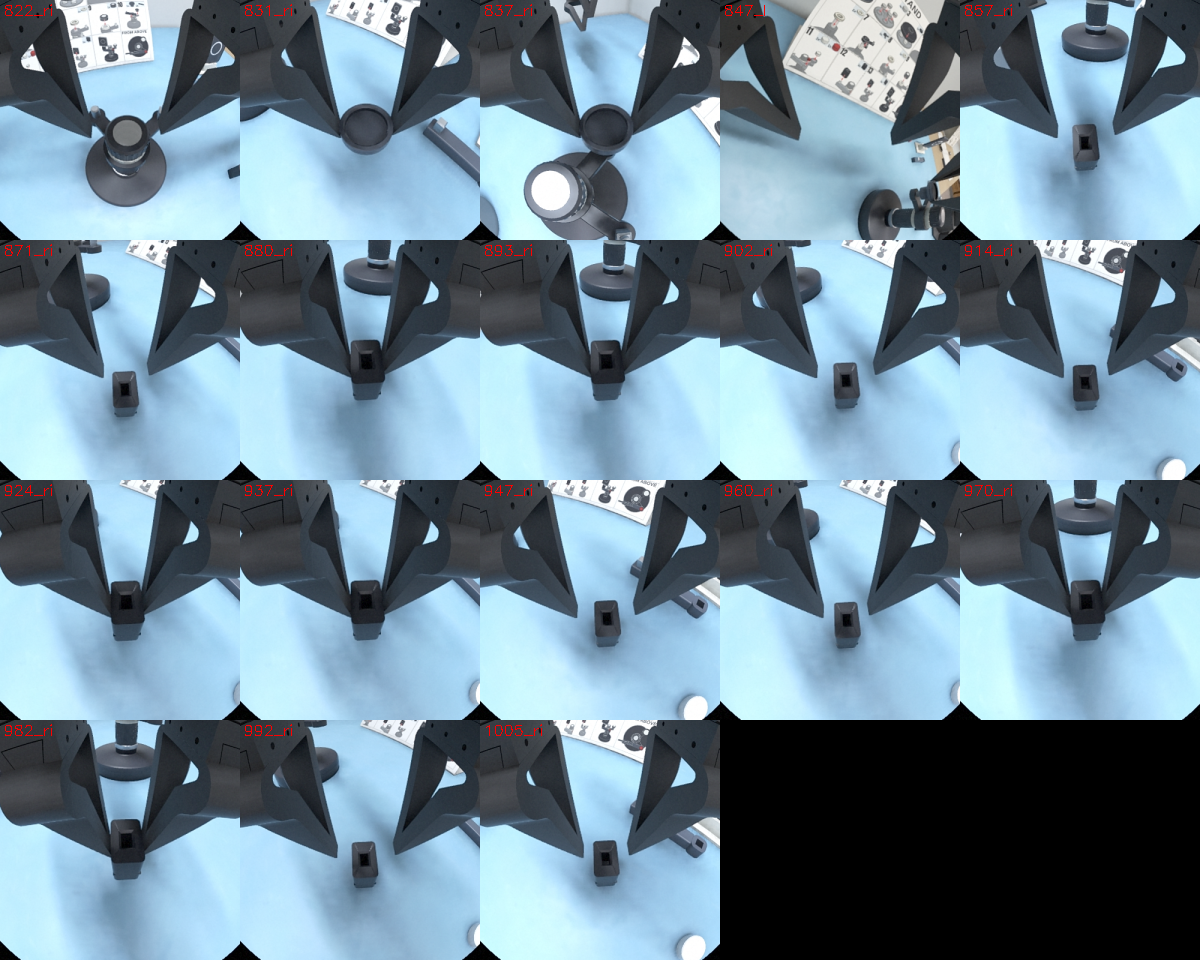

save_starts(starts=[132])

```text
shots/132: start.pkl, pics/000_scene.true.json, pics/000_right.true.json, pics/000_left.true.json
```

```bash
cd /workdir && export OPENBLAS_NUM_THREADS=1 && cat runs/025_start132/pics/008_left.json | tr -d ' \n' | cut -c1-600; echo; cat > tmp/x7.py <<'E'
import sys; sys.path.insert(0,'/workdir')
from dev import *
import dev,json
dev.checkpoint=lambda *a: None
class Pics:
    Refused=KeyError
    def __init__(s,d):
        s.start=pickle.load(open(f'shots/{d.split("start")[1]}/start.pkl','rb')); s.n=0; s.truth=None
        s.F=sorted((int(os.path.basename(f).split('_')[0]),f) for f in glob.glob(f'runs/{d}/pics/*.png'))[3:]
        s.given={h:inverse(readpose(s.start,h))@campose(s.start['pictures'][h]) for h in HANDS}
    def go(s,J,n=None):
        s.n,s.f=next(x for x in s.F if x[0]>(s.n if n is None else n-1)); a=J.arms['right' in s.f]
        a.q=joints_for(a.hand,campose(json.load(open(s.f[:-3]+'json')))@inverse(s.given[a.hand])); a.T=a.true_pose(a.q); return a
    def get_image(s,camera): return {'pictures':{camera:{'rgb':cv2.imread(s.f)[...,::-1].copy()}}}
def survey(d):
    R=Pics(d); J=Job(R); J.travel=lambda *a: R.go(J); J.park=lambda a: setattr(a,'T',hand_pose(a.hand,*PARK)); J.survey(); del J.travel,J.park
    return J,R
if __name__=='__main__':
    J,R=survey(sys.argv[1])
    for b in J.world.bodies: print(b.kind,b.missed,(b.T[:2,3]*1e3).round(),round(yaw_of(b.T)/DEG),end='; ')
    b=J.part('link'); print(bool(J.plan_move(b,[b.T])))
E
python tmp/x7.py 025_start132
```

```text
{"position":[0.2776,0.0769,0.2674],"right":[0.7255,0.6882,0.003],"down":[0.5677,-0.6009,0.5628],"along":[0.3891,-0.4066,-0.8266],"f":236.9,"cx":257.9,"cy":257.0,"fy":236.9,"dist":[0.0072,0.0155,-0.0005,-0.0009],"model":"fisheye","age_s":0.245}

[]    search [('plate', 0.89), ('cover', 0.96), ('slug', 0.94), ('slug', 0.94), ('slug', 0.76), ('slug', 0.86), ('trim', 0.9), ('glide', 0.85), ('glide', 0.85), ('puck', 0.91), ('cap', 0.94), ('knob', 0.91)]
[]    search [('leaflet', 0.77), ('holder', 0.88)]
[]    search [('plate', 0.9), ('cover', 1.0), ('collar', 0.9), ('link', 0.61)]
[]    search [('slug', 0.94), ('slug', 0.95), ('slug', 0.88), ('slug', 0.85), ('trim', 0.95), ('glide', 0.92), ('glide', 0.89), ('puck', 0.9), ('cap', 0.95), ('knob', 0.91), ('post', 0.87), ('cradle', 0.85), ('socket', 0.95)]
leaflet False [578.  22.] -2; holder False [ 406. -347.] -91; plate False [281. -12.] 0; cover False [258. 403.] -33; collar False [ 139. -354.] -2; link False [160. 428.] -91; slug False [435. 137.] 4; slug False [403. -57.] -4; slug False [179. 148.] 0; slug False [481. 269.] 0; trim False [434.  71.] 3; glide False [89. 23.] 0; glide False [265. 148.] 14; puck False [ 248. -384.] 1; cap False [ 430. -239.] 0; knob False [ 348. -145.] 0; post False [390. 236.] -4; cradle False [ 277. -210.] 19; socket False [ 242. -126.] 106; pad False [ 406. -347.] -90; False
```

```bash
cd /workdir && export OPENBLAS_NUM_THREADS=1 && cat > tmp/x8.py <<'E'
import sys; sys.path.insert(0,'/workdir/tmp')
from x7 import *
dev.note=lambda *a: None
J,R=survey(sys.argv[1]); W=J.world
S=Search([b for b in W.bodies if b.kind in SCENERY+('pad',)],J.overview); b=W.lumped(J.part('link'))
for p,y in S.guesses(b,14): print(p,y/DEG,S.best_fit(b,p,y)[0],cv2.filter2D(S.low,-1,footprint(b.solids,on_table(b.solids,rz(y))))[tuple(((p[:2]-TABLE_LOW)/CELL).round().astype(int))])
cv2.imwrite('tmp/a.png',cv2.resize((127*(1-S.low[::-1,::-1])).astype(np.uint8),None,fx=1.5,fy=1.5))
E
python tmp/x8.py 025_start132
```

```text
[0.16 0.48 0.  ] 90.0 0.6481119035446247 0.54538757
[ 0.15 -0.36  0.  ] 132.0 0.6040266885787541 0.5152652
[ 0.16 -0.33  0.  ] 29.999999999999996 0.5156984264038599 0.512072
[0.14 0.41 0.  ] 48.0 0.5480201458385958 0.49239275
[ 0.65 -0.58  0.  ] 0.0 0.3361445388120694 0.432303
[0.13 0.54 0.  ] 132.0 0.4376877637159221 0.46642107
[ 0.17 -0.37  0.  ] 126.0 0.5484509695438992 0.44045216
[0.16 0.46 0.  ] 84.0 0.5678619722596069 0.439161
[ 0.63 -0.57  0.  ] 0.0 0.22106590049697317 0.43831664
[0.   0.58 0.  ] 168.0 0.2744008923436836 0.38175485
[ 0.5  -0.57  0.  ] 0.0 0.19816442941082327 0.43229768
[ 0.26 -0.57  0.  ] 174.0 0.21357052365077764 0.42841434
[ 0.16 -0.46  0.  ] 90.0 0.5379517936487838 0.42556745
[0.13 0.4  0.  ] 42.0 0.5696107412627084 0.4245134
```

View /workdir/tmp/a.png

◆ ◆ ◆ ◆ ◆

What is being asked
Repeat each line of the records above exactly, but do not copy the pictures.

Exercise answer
save_starts(starts=[132])

```text
shots/132: start.pkl, pics/000_scene.true.json, pics/000_right.true.json, pics/000_left.true.json
```

```bash
cd /workdir && export OPENBLAS_NUM_THREADS=1 && cat runs/025_start132/pics/008_left.json | tr -d ' \n' | cut -c1-600; echo; cat > tmp/x7.py <<'E'
import sys; sys.path.insert(0,'/workdir')
from dev import *
import dev,json
dev.checkpoint=lambda *a: None
class Pics:
    Refused=KeyError
    def __init__(s,d):
        s.start=pickle.load(open(f'shots/{d.split("start")[1]}/start.pkl','rb')); s.n=0; s.truth=None
        s.F=sorted((int(os.path.basename(f).split('_')[0]),f) for f in glob.glob(f'runs/{d}/pics/*.png'))[3:]
        s.given={h:inverse(readpose(s.start,h))@campose(s.start['pictures'][h]) for h in HANDS}
    def go(s,J,n=None):
        s.n,s.f=next(x for x in s.F if x[0]>(s.n if n is None else n-1)); a=J.arms['right' in s.f]
        a.q=joints_for(a.hand,campose(json.load(open(s.f[:-3]+'json')))@inverse(s.given[a.hand])); a.T=a.true_pose(a.q); return a
    def get_image(s,camera): return {'pictures':{camera:{'rgb':cv2.imread(s.f)[...,::-1].copy()}}}
def survey(d):
    R=Pics(d); J=Job(R); J.travel=lambda *a: R.go(J); J.park=lambda a: setattr(a,'T',hand_pose(a.hand,*PARK)); J.survey(); del J.travel,J.park
    return J,R
if __name__=='__main__':
    J,R=survey(sys.argv[1])
    for b in J.world.bodies: print(b.kind,b.missed,(b.T[:2,3]*1e3).round(),round(yaw_of(b.T)/DEG),end='; ')
    b=J.part('link'); print(bool(J.plan_move(b,[b.T])))
E
python tmp/x7.py 025_start132
```

```text
{"position":[0.2776,0.0769,0.2674],"right":[0.7255,0.6882,0.003],"down":[0.5677,-0.6009,0.5628],"along":[0.3891,-0.4066,-0.8266],"f":236.9,"cx":257.9,"cy":257.0,"fy":236.9,"dist":[0.0072,0.0155,-0.0005,-0.0009],"model":"fisheye","age_s":0.245}

[]    search [('plate', 0.89), ('cover', 0.96), ('slug', 0.94), ('slug', 0.94), ('slug', 0.76), ('slug', 0.86), ('trim', 0.9), ('glide', 0.85), ('glide', 0.85), ('puck', 0.91), ('cap', 0.94), ('knob', 0.91)]
[]    search [('leaflet', 0.77), ('holder', 0.88)]
[]    search [('plate', 0.9), ('cover', 1.0), ('collar', 0.9), ('link', 0.61)]
[]    search [('slug', 0.94), ('slug', 0.95), ('slug', 0.88), ('slug', 0.85), ('trim', 0.95), ('glide', 0.92), ('glide', 0.89), ('puck', 0.9), ('cap', 0.95), ('knob', 0.91), ('post', 0.87), ('cradle', 0.85), ('socket', 0.95)]
leaflet False [578.  22.] -2; holder False [ 406. -347.] -91; plate False [281. -12.] 0; cover False [258. 403.] -33; collar False [ 139. -354.] -2; link False [160. 428.] -91; slug False [435. 137.] 4; slug False [403. -57.] -4; slug False [179. 148.] 0; slug False [481. 269.] 0; trim False [434.  71.] 3; glide False [89. 23.] 0; glide False [265. 148.] 14; puck False [ 248. -384.] 1; cap False [ 430. -239.] 0; knob False [ 348. -145.] 0; post False [390. 236.] -4; cradle False [ 277. -210.] 19; socket False [ 242. -126.] 106; pad False [ 406. -347.] -90; False
```

```bash
cd /workdir && export OPENBLAS_NUM_THREADS=1 && cat > tmp/x8.py <<'E'
import sys; sys.path.insert(0,'/workdir/tmp')
from x7 import *
dev.note=lambda *a: None
J,R=survey(sys.argv[1]); W=J.world
S=Search([b for b in W.bodies if b.kind in SCENERY+('pad',)],J.overview); b=W.lumped(J.part('link'))
for p,y in S.guesses(b,14): print(p,y/DEG,S.best_fit(b,p,y)[0],cv2.filter2D(S.low,-1,footprint(b.solids,on_table(b.solids,rz(y))))[tuple(((p[:2]-TABLE_LOW)/CELL).round().astype(int))])
cv2.imwrite('tmp/a.png',cv2.resize((127*(1-S.low[::-1,::-1])).astype(np.uint8),None,fx=1.5,fy=1.5))
E
python tmp/x8.py 025_start132
```

```text
[0.16 0.48 0.  ] 90.0 0.6481119035446247 0.54538757
[ 0.15 -0.36  0.  ] 132.0 0.6040266885787541 0.5152652
[ 0.16 -0.33  0.  ] 29.999999999999996 0.5156984264038599 0.512072
[0.14 0.41 0.  ] 48.0 0.5480201458385958 0.49239275
[ 0.65 -0.58  0.  ] 0.0 0.3361445388120694 0.432303
[0.13 0.54 0.  ] 132.0 0.4376877637159221 0.46642107
[ 0.17 -0.37  0.  ] 126.0 0.5484509695438992 0.44045216
[0.16 0.46 0.  ] 84.0 0.5678619722596069 0.439161
[ 0.63 -0.57  0.  ] 0.0 0.22106590049697317 0.43831664
[0.   0.58 0.  ] 168.0 0.2744008923436836 0.38175485
[ 0.5  -0.57  0.  ] 0.0 0.19816442941082327 0.43229768
[ 0.26 -0.57  0.  ] 174.0 0.21357052365077764 0.42841434
[ 0.16 -0.46  0.  ] 90.0 0.5379517936487838 0.42556745
[0.13 0.4  0.  ] 42.0 0.5696107412627084 0.4245134
```

View /workdir/tmp/a.png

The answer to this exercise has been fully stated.